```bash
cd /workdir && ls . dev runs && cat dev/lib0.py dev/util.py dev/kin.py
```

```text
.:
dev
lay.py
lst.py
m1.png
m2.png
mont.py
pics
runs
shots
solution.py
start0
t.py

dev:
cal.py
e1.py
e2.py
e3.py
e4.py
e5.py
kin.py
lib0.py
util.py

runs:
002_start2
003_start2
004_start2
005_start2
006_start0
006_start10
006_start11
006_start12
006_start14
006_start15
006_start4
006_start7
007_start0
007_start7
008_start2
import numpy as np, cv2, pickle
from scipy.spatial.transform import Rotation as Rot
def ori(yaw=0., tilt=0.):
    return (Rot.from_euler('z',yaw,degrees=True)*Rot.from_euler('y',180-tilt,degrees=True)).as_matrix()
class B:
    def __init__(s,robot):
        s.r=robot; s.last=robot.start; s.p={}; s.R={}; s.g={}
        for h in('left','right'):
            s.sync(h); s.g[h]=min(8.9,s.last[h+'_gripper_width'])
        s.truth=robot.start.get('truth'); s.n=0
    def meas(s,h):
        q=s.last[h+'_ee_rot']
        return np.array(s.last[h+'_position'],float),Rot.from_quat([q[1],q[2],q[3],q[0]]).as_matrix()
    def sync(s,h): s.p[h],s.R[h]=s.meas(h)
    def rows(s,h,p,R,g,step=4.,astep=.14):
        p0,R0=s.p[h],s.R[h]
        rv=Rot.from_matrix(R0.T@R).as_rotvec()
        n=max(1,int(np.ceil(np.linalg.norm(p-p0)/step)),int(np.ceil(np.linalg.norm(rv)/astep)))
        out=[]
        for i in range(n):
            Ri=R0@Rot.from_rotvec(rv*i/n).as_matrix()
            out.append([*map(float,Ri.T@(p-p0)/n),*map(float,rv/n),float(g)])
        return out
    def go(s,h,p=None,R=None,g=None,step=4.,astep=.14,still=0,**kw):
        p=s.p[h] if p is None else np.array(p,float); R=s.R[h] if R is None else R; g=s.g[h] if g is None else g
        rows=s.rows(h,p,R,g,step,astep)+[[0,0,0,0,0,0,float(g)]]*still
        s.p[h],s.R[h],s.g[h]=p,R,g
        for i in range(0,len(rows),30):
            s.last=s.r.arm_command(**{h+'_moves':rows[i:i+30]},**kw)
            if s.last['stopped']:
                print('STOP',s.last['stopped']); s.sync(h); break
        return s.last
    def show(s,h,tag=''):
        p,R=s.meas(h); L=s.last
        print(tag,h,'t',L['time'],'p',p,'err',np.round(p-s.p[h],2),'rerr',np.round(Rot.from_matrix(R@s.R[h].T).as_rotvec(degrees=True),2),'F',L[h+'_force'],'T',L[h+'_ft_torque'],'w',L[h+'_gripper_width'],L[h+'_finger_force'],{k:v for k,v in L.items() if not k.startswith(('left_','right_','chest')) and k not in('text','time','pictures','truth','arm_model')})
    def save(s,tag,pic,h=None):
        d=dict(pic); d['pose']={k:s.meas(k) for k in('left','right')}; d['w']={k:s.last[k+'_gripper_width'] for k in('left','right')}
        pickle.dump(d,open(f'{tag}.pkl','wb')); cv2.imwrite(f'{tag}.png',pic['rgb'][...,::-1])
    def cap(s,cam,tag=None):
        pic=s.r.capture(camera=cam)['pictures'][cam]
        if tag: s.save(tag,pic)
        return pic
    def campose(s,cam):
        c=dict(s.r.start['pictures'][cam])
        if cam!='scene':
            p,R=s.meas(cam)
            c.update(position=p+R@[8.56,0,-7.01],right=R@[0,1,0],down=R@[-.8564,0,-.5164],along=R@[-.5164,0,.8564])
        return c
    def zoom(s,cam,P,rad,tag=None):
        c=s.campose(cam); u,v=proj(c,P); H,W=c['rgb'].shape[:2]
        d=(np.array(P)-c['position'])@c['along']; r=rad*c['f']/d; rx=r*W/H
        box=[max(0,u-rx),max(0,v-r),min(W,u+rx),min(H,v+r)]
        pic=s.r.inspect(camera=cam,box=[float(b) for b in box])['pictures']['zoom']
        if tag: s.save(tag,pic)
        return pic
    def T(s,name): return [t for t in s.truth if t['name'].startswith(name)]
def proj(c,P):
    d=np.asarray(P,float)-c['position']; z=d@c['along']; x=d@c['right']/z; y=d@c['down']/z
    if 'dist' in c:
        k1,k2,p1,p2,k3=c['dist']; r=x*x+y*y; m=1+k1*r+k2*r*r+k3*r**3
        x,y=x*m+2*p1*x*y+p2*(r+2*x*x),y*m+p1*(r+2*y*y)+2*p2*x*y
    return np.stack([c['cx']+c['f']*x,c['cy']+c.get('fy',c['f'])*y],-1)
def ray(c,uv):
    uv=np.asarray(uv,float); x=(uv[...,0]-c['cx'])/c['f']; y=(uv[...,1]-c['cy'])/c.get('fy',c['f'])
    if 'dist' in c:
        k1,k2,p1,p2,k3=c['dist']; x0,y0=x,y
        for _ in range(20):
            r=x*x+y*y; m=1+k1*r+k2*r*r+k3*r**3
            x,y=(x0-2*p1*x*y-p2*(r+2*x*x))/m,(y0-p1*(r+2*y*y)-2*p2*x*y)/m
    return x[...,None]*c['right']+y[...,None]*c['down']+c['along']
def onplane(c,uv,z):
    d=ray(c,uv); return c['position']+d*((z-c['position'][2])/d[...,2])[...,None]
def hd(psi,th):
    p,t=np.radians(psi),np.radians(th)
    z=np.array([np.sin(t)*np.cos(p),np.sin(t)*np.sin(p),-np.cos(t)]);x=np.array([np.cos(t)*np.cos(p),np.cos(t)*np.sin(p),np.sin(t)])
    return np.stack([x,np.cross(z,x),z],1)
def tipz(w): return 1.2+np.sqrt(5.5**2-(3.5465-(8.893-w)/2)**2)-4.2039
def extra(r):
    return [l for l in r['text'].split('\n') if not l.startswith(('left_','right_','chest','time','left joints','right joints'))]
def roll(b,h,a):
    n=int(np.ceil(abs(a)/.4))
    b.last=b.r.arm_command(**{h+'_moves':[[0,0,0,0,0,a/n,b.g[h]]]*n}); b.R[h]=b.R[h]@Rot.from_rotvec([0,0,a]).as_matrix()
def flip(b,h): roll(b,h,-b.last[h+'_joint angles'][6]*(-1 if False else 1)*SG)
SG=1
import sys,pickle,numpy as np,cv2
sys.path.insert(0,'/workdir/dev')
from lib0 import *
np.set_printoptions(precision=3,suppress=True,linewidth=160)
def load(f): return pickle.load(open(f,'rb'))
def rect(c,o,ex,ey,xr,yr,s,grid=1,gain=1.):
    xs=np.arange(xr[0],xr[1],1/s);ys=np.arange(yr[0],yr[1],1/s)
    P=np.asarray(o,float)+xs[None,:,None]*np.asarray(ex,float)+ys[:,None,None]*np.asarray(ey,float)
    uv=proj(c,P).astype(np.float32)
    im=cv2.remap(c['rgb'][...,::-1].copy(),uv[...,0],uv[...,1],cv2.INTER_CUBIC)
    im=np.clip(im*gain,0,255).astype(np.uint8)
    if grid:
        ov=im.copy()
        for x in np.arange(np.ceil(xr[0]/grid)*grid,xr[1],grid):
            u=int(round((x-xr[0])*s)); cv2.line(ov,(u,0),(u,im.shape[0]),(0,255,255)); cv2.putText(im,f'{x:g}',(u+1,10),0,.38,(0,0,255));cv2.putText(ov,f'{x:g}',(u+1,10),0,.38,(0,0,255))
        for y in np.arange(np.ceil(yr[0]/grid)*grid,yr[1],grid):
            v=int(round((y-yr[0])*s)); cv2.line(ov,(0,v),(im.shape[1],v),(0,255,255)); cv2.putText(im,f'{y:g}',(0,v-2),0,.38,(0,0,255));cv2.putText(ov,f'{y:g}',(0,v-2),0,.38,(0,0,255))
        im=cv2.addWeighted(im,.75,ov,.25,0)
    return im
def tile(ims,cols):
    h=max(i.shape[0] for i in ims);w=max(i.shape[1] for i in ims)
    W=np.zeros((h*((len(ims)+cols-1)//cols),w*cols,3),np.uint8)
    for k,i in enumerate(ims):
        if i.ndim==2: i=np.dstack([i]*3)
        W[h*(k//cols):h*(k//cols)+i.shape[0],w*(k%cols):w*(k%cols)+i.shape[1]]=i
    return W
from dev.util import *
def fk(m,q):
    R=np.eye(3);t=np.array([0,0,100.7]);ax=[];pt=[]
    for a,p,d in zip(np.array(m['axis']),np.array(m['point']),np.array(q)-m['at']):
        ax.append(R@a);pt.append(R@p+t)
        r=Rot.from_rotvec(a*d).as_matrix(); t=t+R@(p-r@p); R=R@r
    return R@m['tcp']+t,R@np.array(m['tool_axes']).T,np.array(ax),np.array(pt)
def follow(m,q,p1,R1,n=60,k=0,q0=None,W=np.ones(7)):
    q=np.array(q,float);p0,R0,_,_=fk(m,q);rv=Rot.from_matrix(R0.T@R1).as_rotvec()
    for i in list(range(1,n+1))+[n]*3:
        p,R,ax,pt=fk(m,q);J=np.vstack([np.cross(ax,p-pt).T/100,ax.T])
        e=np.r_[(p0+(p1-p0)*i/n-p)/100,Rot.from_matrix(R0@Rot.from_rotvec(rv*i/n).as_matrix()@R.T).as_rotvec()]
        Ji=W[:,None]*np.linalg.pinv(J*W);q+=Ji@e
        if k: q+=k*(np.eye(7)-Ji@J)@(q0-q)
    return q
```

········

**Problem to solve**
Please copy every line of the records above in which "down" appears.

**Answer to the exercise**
            c.update(position=p+R@[8.56,0,-7.01],right=R@[0,1,0],down=R@[-.8564,0,-.5164],along=R@[-.5164,0,.8564])
    d=np.asarray(P,float)-c['position']; z=d@c['along']; x=d@c['right']/z; y=d@c['down']/z
    return x[...,None]*c['right']+y[...,None]*c['down']+c['along']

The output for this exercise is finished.